Why Treasury told Turnbull about negative gearing

Malcolm Turnbull knew or ought to have known that the claims he made about Labor's housing policy during the election were likely to be wrong.

The Treasury pointed it out in the lead-up to the campaign.

Ramping up his rhetoric in order to win the election, Turnbull said Labor's plan would "devalue every home, every property, in Australia".

It would "smash up home values", "pull the rug out from under the property sector".

It was "a big sledgehammer" aimed at the property prices.

Except that the Treasury didn't think so, and had spelled out its reasoning in a memo delivered to treasurer Scott Morrison as Turnbull was sharpening his lines.

Far from disowning the memo, the Treasury has spent much of the past two years arguing that its contents reflected its genuinely-held opinion.

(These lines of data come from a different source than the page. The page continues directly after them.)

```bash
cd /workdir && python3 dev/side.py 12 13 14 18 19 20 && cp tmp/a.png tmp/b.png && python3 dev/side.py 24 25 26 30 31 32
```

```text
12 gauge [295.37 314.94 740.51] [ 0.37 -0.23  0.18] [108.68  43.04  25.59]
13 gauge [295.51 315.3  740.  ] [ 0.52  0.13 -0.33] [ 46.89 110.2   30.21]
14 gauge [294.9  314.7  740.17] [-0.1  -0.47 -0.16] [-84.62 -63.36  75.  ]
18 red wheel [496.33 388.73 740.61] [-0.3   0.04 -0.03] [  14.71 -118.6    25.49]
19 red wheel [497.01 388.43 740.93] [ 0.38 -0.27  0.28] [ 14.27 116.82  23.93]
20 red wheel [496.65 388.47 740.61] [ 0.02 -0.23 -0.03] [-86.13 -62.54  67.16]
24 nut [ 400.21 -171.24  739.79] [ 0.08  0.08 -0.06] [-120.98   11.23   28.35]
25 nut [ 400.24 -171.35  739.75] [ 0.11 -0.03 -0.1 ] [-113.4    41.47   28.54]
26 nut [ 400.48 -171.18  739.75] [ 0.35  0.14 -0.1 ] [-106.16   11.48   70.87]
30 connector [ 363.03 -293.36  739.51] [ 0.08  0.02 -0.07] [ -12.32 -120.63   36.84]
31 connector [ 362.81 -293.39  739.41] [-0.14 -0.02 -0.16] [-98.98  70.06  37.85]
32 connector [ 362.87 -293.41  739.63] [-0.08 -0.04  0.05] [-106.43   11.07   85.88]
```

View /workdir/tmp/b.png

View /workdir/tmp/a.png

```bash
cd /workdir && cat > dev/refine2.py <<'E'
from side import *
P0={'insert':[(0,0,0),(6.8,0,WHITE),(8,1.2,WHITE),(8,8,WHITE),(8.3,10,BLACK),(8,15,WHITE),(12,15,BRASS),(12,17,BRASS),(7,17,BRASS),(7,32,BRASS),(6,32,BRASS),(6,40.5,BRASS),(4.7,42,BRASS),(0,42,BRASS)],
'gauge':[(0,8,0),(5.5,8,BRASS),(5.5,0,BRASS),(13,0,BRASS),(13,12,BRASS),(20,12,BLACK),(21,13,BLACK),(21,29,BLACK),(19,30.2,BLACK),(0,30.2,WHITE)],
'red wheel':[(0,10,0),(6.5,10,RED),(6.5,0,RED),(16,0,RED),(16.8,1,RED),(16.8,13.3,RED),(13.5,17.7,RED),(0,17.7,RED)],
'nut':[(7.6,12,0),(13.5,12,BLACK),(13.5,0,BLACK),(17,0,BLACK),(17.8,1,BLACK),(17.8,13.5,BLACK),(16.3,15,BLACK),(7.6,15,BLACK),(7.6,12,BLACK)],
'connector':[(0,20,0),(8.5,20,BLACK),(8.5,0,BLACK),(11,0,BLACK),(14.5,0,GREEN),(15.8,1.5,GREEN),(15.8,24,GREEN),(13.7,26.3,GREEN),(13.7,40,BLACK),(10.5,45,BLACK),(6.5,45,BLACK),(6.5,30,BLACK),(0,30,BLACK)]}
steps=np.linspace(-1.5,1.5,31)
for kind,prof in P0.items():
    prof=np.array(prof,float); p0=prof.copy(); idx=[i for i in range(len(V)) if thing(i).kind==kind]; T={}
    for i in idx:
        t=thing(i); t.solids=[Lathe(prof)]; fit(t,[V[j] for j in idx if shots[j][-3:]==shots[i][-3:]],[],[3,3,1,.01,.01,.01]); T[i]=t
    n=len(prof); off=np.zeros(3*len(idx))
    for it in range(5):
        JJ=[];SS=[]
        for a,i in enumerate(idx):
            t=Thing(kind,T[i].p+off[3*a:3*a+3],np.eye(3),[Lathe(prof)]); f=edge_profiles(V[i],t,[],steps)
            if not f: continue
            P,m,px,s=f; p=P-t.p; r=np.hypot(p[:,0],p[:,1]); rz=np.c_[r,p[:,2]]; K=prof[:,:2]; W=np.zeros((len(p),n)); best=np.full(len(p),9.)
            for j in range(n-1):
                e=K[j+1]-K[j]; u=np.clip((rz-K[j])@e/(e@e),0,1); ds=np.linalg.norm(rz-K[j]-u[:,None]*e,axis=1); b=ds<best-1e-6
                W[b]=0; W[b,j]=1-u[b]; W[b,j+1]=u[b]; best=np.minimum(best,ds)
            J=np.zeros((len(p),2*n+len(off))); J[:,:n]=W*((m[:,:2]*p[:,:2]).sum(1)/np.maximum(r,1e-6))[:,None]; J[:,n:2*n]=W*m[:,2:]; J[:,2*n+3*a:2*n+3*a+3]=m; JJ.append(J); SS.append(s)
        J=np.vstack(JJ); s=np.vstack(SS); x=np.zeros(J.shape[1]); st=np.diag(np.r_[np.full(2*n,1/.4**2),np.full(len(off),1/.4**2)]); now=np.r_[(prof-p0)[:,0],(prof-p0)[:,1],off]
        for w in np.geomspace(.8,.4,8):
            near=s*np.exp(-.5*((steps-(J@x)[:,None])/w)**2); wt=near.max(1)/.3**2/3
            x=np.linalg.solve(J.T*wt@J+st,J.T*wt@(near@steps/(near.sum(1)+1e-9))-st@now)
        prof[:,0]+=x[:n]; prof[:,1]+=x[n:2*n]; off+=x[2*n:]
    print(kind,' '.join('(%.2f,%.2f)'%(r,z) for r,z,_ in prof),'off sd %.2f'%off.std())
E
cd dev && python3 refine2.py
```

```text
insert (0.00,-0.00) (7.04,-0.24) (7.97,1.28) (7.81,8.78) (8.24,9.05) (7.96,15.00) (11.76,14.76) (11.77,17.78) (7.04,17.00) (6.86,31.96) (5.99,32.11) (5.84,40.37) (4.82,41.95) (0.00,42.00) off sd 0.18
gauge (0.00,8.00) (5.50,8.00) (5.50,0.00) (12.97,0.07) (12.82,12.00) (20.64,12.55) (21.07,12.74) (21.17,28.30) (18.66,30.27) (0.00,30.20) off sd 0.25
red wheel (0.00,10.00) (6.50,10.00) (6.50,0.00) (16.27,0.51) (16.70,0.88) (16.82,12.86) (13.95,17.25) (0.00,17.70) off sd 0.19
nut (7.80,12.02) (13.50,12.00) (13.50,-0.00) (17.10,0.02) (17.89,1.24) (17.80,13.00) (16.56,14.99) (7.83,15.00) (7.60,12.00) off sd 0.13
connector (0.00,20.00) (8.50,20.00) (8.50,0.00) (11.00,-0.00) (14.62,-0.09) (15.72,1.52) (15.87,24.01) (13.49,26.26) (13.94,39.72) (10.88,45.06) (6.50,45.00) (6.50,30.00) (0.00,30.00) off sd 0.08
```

Fighting to prevent its release to the ABC under the Freedom of Information Act, it told the Office of the Australian Information Commissioner that publication would harm its "ability to provide candid and confidential advice to ministers in the future".

Here is that candid and confidential advice. Labor wanted to limit negative gearing to newly-built homes. Losses from investments in other homes and shares could still be deducted from income, but only from investment income. Existing investments would be unaffected. And the capital gains from those investments would be taxed more heavily, at three-quarters rather than half the income tax rate.

Treasury said the changes would have a "relatively modest" effect on prices.

Returns for investors would fall. But owner-occupiers, unaffected by the changes, would be "likely to limit the extent to which is an impact on prices".

"Overall, price changes are likely to be small, though the composition of ownership may shift away from domestic investors," the candid assessment concluded.

Labor's policy, or cut-down versions of it, has been supported by the Property Council, the Business Council, the head of the Abbott government's Commission of Audit, the head of its review of the financial system, the Reserve Bank governor Philip Lowe, the Institute of Company Directors, and the Committee for the Economic Development of Australia.

Treasury, but not Turnbull, thought they were on the right track.